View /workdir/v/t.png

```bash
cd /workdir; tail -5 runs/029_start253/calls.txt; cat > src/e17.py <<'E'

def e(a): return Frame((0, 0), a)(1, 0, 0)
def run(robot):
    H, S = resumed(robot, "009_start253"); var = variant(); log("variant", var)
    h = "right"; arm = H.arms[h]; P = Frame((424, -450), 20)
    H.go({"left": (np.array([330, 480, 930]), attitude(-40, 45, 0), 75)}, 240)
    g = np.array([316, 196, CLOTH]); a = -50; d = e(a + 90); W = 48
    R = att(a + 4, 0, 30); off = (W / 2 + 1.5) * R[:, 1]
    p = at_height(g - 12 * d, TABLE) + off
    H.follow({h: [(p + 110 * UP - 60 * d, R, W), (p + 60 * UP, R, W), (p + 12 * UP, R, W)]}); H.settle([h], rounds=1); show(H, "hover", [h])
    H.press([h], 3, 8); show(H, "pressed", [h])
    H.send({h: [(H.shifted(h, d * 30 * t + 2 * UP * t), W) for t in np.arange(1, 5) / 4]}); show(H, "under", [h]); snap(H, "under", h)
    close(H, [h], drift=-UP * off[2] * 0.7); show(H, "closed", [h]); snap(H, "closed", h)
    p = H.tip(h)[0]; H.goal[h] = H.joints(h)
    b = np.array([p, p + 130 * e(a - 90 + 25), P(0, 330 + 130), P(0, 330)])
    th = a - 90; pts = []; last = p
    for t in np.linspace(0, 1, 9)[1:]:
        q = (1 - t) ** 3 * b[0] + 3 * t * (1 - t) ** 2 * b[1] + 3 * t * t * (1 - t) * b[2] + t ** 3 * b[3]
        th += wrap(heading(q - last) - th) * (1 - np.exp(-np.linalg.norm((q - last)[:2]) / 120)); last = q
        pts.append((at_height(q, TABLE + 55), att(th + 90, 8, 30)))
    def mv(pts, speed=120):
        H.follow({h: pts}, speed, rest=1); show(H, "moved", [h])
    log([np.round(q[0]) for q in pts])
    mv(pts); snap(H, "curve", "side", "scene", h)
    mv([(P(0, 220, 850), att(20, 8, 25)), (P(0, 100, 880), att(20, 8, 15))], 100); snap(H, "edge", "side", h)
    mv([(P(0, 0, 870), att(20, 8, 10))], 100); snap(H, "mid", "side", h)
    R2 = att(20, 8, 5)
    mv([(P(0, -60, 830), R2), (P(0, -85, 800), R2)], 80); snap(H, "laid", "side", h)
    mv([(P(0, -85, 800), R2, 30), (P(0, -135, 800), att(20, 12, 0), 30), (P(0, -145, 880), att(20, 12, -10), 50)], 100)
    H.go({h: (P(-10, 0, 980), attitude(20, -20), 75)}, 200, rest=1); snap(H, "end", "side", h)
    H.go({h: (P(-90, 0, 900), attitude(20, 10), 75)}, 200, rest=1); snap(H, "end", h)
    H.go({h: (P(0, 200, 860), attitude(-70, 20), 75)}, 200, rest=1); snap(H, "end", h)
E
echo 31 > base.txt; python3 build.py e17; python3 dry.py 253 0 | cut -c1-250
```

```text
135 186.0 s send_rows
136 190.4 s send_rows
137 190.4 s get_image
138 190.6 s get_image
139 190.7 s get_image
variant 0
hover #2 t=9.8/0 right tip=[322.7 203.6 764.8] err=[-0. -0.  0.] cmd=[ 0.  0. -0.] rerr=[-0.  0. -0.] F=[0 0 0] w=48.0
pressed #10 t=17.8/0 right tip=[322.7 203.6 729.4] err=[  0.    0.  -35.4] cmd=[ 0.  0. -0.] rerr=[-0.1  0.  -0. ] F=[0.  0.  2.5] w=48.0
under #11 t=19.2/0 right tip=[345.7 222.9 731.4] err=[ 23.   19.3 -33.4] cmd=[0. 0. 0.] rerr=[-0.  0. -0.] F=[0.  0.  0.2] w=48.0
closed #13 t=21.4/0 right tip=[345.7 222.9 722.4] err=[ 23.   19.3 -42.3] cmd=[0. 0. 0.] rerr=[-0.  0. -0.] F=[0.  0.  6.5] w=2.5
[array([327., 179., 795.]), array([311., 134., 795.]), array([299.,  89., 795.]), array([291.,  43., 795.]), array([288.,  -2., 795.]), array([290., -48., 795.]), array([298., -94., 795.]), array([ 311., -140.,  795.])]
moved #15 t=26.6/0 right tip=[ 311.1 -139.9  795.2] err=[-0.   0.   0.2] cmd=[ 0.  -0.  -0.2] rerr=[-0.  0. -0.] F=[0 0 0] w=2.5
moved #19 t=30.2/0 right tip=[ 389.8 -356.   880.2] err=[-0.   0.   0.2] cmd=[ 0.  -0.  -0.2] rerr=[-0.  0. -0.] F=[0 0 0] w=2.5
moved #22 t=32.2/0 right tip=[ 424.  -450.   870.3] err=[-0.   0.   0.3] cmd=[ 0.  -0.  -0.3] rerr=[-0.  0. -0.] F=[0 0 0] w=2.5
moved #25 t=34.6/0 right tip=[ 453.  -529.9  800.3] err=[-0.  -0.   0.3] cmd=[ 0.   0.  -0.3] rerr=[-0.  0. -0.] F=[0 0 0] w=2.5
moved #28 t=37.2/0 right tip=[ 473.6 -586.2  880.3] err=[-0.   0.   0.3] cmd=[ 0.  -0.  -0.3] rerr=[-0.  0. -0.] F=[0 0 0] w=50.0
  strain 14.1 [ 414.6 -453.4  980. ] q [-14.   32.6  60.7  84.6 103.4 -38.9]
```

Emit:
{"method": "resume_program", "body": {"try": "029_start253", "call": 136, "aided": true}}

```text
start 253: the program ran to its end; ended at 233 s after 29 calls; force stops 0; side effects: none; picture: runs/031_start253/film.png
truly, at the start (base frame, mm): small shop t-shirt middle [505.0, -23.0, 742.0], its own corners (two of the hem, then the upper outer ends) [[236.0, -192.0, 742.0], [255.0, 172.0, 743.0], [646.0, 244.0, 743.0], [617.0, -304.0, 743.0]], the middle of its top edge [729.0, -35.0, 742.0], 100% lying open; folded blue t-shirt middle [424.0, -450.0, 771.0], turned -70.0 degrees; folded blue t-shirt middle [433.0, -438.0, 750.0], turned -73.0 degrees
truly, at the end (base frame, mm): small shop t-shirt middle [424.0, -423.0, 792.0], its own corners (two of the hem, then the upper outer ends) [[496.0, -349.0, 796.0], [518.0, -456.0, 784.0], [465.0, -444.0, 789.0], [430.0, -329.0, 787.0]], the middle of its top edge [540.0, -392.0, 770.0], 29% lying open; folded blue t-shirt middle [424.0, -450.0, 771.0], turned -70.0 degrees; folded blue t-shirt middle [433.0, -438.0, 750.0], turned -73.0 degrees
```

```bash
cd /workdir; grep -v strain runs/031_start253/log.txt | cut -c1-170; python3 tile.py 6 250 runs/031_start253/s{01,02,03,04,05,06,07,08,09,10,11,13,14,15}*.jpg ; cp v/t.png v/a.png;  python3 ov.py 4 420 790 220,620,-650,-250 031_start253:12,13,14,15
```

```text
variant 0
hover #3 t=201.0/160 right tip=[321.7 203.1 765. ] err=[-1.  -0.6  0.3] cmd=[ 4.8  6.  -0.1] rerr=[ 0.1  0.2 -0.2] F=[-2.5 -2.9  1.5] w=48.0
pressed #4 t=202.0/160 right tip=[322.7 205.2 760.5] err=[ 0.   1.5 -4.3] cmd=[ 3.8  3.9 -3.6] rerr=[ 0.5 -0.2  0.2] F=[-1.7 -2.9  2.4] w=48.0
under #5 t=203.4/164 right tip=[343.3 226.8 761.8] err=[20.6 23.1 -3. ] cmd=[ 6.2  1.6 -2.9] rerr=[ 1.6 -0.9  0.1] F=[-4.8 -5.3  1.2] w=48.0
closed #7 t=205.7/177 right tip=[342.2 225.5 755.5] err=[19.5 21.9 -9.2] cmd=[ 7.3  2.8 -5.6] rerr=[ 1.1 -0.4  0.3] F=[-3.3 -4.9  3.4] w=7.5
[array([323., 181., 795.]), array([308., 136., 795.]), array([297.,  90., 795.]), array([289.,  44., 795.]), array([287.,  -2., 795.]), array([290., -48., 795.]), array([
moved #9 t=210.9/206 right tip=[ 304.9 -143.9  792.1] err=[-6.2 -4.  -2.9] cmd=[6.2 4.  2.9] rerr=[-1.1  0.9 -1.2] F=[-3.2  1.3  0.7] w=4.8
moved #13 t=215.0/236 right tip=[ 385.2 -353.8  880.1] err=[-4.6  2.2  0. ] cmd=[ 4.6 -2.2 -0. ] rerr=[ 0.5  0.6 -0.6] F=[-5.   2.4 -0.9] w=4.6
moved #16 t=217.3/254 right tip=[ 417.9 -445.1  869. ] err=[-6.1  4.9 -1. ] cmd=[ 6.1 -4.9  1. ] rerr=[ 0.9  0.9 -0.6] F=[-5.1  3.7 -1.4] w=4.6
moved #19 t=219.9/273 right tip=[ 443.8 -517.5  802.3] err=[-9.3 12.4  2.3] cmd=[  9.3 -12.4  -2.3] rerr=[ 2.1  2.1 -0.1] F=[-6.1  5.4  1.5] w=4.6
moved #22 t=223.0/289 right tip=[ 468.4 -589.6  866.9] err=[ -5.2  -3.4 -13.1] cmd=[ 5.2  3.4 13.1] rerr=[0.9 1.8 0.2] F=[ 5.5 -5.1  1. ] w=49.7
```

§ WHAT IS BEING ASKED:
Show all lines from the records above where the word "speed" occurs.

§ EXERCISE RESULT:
    def mv(pts, speed=120):
        H.follow({h: pts}, speed, rest=1); show(H, "moved", [h])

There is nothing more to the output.